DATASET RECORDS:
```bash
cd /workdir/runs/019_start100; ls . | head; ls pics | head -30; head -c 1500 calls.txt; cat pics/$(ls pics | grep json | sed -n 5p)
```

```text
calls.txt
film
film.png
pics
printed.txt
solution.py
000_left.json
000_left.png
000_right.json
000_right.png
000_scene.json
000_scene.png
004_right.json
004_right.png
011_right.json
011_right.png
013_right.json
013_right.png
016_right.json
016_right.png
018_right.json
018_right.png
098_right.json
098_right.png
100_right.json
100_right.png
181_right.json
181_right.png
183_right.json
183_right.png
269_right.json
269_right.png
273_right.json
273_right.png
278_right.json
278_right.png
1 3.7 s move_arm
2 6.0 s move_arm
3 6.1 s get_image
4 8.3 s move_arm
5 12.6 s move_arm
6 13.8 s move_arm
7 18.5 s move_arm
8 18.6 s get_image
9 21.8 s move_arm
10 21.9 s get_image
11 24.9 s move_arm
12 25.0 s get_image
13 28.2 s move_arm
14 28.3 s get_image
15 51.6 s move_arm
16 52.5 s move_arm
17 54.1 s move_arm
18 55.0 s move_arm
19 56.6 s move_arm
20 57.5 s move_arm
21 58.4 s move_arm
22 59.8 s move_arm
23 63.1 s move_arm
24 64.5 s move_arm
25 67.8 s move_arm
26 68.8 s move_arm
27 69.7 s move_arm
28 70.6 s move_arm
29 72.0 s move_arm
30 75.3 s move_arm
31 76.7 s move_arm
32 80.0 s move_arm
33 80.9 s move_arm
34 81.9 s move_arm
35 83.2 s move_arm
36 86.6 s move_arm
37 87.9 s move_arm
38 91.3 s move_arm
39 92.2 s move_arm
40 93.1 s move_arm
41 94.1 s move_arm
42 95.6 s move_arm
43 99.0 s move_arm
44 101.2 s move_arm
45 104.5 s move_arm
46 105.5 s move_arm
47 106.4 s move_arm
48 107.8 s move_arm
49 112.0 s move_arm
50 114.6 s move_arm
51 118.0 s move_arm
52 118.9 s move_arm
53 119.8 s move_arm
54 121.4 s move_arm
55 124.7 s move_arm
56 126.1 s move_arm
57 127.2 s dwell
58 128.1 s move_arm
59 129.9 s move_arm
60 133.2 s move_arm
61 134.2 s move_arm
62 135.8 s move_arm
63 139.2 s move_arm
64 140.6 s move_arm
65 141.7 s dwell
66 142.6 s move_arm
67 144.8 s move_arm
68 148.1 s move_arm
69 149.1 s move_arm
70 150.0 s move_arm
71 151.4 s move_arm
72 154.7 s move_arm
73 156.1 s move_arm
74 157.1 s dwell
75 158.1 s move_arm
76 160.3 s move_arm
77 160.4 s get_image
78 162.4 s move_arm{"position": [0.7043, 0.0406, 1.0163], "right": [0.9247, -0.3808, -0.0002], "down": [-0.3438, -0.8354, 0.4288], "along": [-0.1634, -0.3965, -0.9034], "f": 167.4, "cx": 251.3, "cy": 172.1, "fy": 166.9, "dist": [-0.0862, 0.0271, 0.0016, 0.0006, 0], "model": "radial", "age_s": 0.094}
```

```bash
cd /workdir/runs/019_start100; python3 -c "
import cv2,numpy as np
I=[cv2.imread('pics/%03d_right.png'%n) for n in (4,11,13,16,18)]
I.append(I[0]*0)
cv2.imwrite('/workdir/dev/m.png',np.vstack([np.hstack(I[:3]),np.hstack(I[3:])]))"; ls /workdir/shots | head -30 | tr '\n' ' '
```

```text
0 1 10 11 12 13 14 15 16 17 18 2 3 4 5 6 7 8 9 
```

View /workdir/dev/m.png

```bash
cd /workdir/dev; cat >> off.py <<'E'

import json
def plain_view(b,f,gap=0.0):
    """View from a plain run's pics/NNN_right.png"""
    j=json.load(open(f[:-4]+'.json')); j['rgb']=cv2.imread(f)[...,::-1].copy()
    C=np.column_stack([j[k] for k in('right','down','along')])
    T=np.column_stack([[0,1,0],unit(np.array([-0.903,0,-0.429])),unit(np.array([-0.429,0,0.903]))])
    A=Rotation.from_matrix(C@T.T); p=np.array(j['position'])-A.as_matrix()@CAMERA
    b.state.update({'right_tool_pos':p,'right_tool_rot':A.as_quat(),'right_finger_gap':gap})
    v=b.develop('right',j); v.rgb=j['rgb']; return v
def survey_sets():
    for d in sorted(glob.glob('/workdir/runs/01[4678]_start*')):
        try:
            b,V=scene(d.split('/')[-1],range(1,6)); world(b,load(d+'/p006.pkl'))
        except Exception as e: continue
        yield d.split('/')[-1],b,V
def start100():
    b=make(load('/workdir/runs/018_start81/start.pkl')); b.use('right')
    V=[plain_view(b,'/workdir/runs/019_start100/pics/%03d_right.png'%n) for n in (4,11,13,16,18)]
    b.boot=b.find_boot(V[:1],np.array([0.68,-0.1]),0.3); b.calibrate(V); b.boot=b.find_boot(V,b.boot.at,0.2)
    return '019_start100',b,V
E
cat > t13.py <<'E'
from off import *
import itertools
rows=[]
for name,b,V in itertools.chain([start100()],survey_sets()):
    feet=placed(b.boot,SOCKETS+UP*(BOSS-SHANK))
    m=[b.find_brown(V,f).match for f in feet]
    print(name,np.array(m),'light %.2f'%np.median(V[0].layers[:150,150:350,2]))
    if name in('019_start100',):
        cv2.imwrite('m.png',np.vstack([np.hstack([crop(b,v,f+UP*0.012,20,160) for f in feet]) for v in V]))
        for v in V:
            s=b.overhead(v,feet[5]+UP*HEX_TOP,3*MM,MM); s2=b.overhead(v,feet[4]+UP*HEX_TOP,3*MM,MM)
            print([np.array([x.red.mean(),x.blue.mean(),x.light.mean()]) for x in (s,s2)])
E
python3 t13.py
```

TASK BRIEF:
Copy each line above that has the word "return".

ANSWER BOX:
    v=b.develop('right',j); v.rgb=j['rgb']; return v
    return '019_start100',b,V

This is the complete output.